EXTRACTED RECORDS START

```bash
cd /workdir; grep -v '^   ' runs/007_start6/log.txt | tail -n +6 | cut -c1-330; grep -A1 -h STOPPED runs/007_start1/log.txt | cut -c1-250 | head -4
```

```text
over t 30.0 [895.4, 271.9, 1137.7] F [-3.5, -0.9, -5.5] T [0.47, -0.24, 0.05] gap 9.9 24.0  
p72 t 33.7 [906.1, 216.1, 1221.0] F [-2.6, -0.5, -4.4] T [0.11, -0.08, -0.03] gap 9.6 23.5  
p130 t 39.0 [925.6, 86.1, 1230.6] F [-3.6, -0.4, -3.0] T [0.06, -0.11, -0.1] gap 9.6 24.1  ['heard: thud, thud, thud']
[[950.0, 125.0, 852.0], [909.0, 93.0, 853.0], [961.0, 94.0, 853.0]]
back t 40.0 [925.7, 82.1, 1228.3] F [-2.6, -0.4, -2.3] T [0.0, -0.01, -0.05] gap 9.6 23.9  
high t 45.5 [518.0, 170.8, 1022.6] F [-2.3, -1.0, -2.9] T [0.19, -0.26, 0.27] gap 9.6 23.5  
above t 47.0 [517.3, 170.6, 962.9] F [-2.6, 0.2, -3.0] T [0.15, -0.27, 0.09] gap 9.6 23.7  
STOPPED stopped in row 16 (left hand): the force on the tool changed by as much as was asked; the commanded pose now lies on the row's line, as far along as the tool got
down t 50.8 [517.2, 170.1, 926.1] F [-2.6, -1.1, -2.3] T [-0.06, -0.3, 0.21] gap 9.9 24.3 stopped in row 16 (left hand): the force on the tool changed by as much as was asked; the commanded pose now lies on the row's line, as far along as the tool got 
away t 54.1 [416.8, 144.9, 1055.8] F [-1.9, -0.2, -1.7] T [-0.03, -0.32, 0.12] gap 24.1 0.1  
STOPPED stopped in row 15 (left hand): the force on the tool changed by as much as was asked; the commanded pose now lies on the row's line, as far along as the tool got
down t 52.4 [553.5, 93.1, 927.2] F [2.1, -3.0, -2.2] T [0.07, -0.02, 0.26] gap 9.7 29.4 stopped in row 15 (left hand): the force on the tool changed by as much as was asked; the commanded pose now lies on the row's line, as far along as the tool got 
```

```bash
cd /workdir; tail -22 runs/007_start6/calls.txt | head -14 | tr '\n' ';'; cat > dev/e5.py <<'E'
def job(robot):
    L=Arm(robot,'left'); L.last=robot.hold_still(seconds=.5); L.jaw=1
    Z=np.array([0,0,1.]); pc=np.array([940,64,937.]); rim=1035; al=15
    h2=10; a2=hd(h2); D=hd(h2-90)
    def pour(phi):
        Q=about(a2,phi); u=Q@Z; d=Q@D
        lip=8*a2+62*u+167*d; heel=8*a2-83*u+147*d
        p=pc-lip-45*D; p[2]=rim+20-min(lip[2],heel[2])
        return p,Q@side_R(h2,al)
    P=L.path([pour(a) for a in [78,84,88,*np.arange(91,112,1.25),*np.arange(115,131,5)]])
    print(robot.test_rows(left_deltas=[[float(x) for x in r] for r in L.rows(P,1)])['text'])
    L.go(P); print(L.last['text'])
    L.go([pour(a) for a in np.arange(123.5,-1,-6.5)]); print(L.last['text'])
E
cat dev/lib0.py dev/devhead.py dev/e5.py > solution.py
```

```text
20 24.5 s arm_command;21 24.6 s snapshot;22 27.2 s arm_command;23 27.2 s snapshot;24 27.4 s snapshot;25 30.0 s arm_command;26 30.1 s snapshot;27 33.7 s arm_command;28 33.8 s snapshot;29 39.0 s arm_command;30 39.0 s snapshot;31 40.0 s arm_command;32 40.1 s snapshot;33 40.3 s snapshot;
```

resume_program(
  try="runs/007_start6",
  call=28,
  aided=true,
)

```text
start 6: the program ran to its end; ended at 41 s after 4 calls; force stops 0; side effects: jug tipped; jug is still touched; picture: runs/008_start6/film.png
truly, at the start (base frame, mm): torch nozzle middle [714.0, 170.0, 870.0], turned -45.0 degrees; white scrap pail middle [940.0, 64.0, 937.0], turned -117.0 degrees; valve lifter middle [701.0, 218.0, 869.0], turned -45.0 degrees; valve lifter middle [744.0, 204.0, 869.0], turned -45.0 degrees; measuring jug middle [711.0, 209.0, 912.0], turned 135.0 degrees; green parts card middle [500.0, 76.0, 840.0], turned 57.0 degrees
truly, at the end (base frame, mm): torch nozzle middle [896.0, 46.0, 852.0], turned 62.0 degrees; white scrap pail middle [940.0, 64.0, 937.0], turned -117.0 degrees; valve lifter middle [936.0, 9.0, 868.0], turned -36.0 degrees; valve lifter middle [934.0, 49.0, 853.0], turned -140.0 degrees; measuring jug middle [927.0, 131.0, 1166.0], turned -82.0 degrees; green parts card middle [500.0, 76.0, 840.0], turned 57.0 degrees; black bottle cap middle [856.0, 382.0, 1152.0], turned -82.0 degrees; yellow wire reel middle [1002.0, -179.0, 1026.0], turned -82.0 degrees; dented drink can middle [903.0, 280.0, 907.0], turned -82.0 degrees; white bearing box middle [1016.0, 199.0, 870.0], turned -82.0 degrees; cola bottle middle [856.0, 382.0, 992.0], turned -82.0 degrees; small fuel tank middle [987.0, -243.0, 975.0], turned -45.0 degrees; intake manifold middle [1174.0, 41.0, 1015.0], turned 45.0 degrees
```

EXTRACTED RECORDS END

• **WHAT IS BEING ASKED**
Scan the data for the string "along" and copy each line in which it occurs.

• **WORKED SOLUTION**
STOPPED stopped in row 16 (left hand): the force on the tool changed by as much as was asked; the commanded pose now lies on the row's line, as far along as the tool got
down t 50.8 [517.2, 170.1, 926.1] F [-2.6, -1.1, -2.3] T [-0.06, -0.3, 0.21] gap 9.9 24.3 stopped in row 16 (left hand): the force on the tool changed by as much as was asked; the commanded pose now lies on the row's line, as far along as the tool got 
STOPPED stopped in row 15 (left hand): the force on the tool changed by as much as was asked; the commanded pose now lies on the row's line, as far along as the tool got
down t 52.4 [553.5, 93.1, 927.2] F [2.1, -3.0, -2.2] T [0.07, -0.02, 0.26] gap 9.7 29.4 stopped in row 15 (left hand): the force on the tool changed by as much as was asked; the commanded pose now lies on the row's line, as far along as the tool got 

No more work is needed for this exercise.